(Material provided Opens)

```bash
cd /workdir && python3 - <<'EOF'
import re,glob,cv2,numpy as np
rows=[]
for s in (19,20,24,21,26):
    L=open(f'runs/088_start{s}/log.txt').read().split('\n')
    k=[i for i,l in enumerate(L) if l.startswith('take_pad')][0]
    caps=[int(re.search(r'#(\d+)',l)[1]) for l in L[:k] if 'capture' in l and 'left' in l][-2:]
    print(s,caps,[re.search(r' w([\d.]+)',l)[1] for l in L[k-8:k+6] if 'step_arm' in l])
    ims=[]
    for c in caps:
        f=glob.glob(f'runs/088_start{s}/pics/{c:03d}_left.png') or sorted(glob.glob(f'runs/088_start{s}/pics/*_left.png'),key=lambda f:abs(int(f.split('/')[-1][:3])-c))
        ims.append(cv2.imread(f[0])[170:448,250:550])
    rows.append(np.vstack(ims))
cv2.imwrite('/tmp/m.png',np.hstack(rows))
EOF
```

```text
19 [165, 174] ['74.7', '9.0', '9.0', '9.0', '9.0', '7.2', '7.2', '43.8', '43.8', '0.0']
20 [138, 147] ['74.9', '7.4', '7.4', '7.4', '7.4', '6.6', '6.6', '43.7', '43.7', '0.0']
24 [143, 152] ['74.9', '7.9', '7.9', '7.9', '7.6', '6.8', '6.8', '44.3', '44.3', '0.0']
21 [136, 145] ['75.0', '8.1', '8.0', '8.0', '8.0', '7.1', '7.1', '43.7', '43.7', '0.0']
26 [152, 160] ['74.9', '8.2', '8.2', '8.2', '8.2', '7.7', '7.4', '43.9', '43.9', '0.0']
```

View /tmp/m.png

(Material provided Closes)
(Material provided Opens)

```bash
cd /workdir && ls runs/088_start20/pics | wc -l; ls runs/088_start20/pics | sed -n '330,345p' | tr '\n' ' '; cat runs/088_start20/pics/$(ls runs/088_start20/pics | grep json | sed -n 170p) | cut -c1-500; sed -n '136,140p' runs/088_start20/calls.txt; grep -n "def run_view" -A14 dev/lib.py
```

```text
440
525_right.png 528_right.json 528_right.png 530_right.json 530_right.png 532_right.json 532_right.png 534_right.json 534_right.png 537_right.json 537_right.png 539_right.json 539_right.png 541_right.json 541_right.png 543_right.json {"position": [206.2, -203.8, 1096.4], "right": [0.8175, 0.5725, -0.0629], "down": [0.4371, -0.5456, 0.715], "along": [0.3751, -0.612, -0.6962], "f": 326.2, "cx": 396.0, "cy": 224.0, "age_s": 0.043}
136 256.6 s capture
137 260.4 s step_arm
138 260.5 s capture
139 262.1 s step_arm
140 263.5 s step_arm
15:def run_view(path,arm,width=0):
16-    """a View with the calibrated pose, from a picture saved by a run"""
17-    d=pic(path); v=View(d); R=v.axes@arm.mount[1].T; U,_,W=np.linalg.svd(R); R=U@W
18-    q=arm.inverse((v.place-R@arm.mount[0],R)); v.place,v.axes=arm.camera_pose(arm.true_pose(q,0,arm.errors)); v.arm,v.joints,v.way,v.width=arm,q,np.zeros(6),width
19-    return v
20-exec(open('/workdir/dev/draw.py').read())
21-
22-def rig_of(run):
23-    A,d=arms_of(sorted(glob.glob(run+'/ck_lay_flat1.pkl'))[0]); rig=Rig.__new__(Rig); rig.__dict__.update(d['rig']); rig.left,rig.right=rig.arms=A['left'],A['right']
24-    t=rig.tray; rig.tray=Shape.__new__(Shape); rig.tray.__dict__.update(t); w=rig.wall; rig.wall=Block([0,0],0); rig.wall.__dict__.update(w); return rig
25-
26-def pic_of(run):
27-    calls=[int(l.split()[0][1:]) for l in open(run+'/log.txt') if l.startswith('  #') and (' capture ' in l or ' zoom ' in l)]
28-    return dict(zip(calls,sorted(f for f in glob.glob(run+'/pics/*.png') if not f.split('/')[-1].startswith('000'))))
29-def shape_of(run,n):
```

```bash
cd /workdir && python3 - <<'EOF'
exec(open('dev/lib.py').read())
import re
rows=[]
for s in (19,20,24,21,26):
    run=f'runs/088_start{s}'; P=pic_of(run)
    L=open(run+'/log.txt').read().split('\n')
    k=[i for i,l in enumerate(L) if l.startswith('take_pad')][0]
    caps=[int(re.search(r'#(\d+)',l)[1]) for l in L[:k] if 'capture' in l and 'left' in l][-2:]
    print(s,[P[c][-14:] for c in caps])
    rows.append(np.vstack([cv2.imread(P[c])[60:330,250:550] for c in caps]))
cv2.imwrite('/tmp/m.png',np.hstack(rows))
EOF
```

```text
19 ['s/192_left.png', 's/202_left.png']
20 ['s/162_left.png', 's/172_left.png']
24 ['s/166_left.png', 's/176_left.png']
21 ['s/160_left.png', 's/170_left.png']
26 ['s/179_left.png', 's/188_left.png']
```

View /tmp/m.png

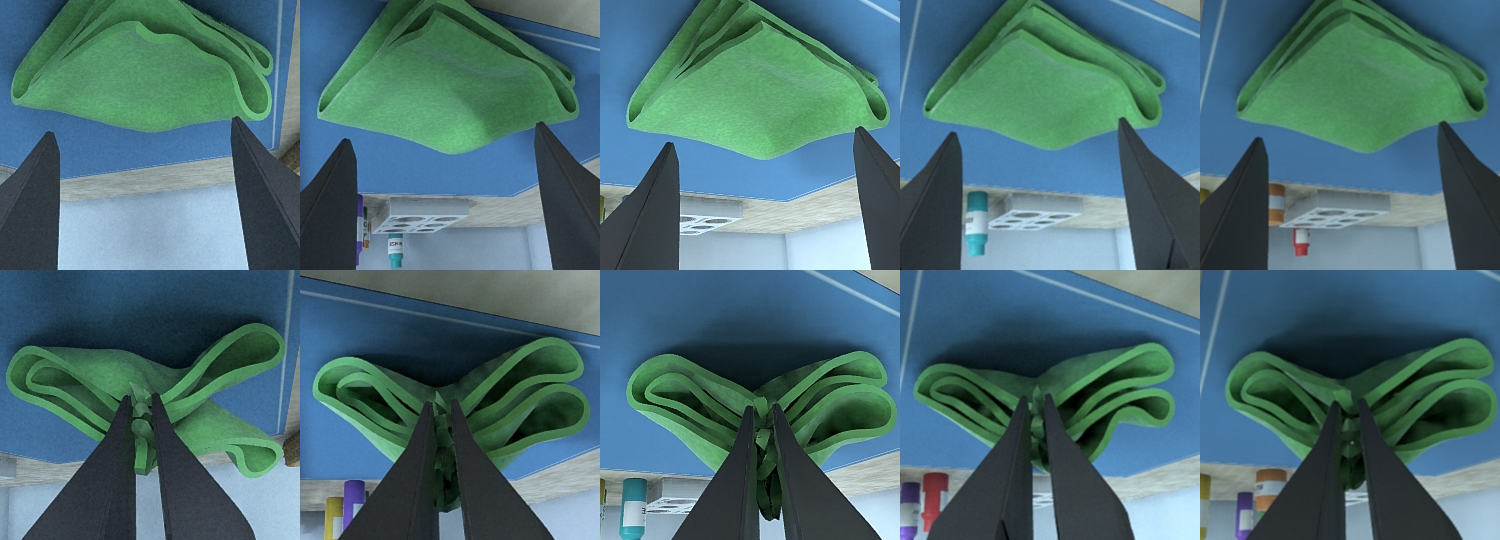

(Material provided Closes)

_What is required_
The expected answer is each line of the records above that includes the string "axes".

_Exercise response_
17-    d=pic(path); v=View(d); R=v.axes@arm.mount[1].T; U,_,W=np.linalg.svd(R); R=U@W
18-    q=arm.inverse((v.place-R@arm.mount[0],R)); v.place,v.axes=arm.camera_pose(arm.true_pose(q,0,arm.errors)); v.arm,v.joints,v.way,v.width=arm,q,np.zeros(6),width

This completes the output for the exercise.